Cotlar is one of 27 faculty members chosen from nearly 100 nominees to gather at Yale University for the collaborative discussion.
According to the Council’s website, “The seminar will use the slave narratives, as well as some other assigned secondary reading, to comprehend the lived experience of slaves themselves in the transition from bondage to freedom.”
Cotlar says he is eager to learn from fellow historians and professors.
“It’s a great opportunity to pick up ideas from other professors and historians, whether it be texts they use, questions they ask, assignments they teach or projects they’ve done with students,” Cotlar says.
“People often approach teaching the same subject in really different ways, so I think that will be valuable for me to learn from other folks who are there.”
Yale history professor David Blight, one of the top scholars on American slavery, will lead the seminar.
“Blight is a phenomenal historian and has written a number of really important books on the topic,” Cotlar says. “It’s like a chance to go back to school as a student with someone who is probably one of the world’s leading thinkers and experts on the topic.”
Working with notable scholars will help Cotlar generate new ideas and resources for his own classes, he says.
“Just this past year, I taught for the first time a history course on the experience of enslavement in the 19th century U.S.,” Cotlar says. “It was oriented around primary sources and reading slave narratives and interviews with formerly enslaved people. I think this seminar will enable me to add new things to that class and refine it.”

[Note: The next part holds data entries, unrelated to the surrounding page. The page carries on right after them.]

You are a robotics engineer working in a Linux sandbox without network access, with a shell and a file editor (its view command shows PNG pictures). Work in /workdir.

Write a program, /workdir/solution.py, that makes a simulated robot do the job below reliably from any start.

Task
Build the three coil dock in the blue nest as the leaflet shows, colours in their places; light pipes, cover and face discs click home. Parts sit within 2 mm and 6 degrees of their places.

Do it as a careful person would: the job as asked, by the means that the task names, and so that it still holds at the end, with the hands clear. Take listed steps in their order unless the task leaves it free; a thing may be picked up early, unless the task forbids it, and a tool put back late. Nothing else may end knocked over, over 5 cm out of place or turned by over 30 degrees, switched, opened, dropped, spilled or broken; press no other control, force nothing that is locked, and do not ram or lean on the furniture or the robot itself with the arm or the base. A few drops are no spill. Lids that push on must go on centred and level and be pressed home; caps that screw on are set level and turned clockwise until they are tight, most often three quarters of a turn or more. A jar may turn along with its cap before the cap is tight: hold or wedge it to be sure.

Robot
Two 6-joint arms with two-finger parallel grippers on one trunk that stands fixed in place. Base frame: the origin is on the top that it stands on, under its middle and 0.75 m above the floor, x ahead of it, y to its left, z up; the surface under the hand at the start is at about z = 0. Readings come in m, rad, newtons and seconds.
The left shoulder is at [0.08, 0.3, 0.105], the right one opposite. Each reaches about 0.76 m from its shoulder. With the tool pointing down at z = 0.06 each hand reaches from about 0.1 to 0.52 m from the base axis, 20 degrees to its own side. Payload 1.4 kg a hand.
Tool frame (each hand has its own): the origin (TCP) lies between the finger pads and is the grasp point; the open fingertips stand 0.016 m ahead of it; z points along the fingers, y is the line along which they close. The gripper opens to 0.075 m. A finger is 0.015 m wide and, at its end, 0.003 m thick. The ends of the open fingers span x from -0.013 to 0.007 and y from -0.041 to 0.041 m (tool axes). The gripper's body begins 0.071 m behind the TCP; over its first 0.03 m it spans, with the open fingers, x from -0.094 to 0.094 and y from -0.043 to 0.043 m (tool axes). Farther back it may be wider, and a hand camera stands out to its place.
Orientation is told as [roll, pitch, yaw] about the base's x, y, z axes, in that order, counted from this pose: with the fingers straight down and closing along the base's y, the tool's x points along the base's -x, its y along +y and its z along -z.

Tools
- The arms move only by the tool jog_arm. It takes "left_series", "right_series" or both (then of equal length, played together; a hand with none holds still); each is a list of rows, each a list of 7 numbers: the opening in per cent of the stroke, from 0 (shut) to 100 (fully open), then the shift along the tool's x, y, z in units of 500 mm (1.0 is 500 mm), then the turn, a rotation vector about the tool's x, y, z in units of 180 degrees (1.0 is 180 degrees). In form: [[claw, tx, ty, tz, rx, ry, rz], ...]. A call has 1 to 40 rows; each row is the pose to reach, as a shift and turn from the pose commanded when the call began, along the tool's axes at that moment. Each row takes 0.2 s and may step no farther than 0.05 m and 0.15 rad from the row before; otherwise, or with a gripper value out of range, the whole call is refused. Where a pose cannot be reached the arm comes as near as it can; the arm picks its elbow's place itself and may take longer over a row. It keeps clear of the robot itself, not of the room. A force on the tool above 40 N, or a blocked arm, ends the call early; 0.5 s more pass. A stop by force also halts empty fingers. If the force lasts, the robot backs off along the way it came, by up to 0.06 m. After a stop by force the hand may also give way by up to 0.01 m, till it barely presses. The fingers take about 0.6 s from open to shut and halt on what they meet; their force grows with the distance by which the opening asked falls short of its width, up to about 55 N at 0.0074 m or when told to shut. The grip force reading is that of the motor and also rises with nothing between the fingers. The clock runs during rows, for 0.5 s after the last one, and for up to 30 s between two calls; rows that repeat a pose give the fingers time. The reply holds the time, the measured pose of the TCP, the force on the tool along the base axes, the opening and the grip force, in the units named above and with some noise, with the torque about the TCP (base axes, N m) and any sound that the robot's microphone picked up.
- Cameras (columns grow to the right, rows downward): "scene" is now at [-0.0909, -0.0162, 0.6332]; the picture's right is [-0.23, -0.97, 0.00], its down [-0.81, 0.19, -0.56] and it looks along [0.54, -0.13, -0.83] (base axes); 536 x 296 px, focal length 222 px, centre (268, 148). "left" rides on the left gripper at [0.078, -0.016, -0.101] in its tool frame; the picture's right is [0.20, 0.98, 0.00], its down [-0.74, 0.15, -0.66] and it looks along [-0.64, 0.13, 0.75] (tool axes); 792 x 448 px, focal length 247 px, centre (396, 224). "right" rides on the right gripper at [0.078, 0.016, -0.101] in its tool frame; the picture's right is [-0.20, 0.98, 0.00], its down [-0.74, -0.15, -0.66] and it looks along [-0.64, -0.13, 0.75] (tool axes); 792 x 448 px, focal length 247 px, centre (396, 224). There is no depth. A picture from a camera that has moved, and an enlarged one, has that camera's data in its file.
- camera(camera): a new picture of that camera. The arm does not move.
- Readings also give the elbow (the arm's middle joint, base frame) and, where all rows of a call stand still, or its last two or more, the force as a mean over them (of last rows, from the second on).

Some of the seminar attendees also work with students to contribute to digital history archives, and Cotlar says he hopes to engage Willamette students in that process.
“The students in the experience of enslavement class write extended research papers, and there are many ongoing research projects that students here could get involved with,” Cotlar says. “A lot of work has been done to build the archive of African American history over the past 30 or 40 years, but there’s still a lot to do.”
Cotlar will be on sabbatical next year, during which time he will be working on his second monograph. Cotlar’s first book, “Tom Paine's America: The Rise and Fall of Trans-Atlantic Radicalism in the Early Republic,” won the Best First Book Prize from the Society for Historians of the Early American Republic. His second book will explore the cultural history of nostalgia in modernizing America and the disruptive impact the internal slave trade had on the lives of enslaved people in the 19th century.
“Part of that book draws on slave narratives as its source base,” Cotlar says. “So this seminar will give me a chance to really think carefully about how I want to use those sources.”